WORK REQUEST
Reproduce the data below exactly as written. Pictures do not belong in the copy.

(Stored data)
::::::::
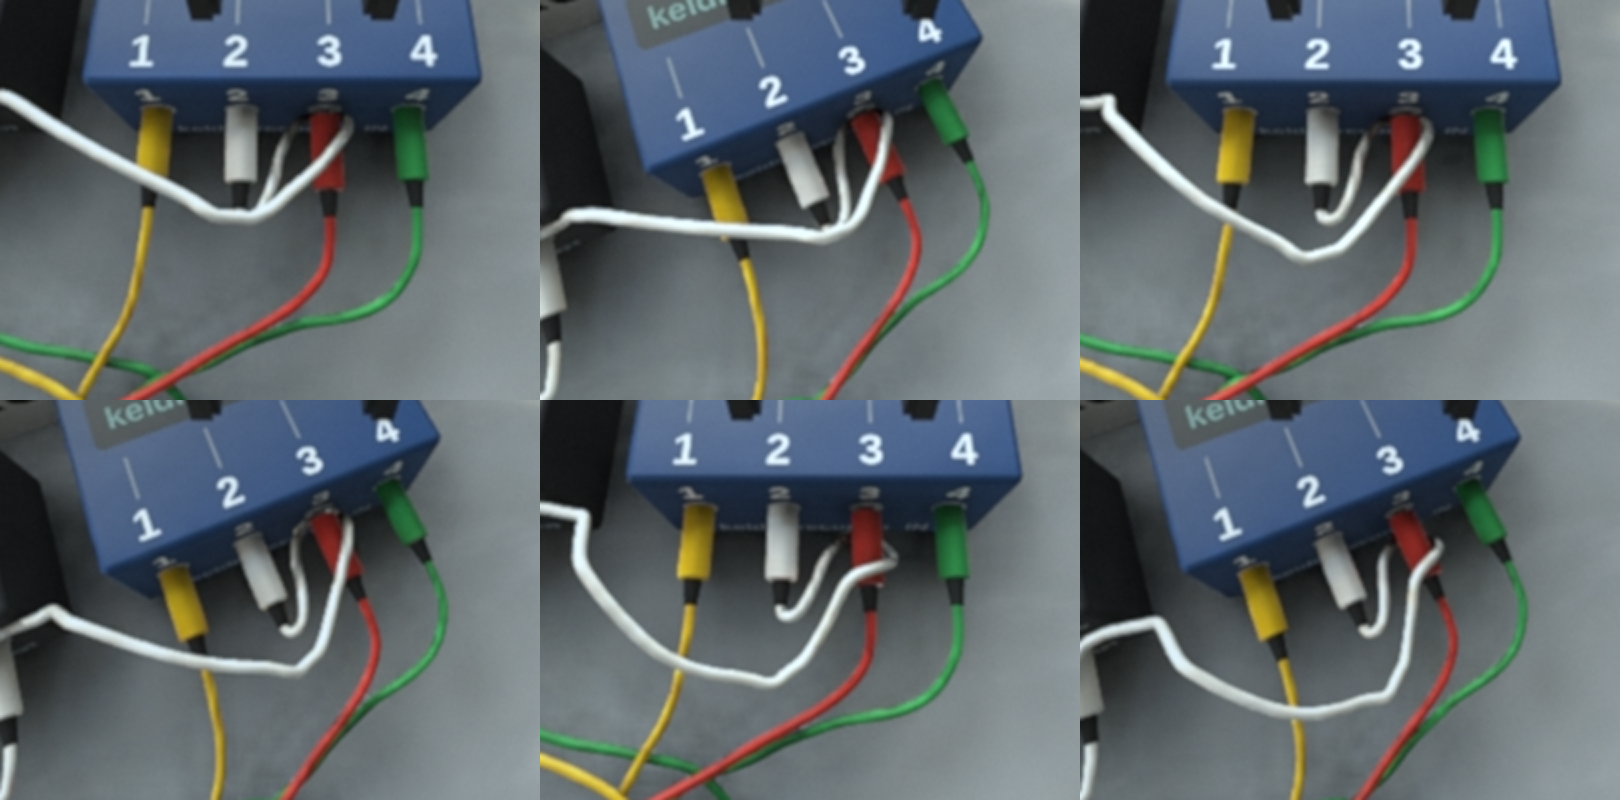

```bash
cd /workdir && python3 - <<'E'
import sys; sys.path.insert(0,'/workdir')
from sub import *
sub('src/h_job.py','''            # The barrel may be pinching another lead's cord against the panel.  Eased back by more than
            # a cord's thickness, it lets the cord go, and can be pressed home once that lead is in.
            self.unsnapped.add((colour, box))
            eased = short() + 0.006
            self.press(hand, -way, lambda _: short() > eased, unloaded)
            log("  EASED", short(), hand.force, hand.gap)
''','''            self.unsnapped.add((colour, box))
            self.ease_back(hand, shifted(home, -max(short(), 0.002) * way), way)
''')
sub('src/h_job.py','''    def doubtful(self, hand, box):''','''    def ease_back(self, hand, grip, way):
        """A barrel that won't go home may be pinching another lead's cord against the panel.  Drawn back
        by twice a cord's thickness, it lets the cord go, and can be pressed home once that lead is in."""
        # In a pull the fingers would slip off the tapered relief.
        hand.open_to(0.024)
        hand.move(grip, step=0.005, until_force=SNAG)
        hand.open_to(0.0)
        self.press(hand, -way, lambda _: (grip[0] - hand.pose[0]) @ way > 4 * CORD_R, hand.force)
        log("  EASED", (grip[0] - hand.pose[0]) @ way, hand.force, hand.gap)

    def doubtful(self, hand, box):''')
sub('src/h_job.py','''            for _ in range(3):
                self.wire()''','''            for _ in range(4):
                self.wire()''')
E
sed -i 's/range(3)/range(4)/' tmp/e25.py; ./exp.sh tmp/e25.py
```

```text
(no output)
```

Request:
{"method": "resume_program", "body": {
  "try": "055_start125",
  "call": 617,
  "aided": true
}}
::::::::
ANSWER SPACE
```bash
cd /workdir && python3 - <<'E'
import sys; sys.path.insert(0,'/workdir')
from sub import *
sub('src/h_job.py','''            # The barrel may be pinching another lead's cord against the panel.  Eased back by more than
            # a cord's thickness, it lets the cord go, and can be pressed home once that lead is in.
            self.unsnapped.add((colour, box))
            eased = short() + 0.006
            self.press(hand, -way, lambda _: short() > eased, unloaded)
            log("  EASED", short(), hand.force, hand.gap)
''','''            self.unsnapped.add((colour, box))
            self.ease_back(hand, shifted(home, -max(short(), 0.002) * way), way)
''')
sub('src/h_job.py','''    def doubtful(self, hand, box):''','''    def ease_back(self, hand, grip, way):
        """A barrel that won't go home may be pinching another lead's cord against the panel.  Drawn back
        by twice a cord's thickness, it lets the cord go, and can be pressed home once that lead is in."""
        # In a pull the fingers would slip off the tapered relief.
        hand.open_to(0.024)
        hand.move(grip, step=0.005, until_force=SNAG)
        hand.open_to(0.0)
        self.press(hand, -way, lambda _: (grip[0] - hand.pose[0]) @ way > 4 * CORD_R, hand.force)
        log("  EASED", (grip[0] - hand.pose[0]) @ way, hand.force, hand.gap)

    def doubtful(self, hand, box):''')
sub('src/h_job.py','''            for _ in range(3):
                self.wire()''','''            for _ in range(4):
                self.wire()''')
E
sed -i 's/range(3)/range(4)/' tmp/e25.py; ./exp.sh tmp/e25.py
```

```text
(no output)
```

Request:
{"method": "resume_program", "body": {
  "try": "055_start125",
  "call": 617,
  "aided": true
}}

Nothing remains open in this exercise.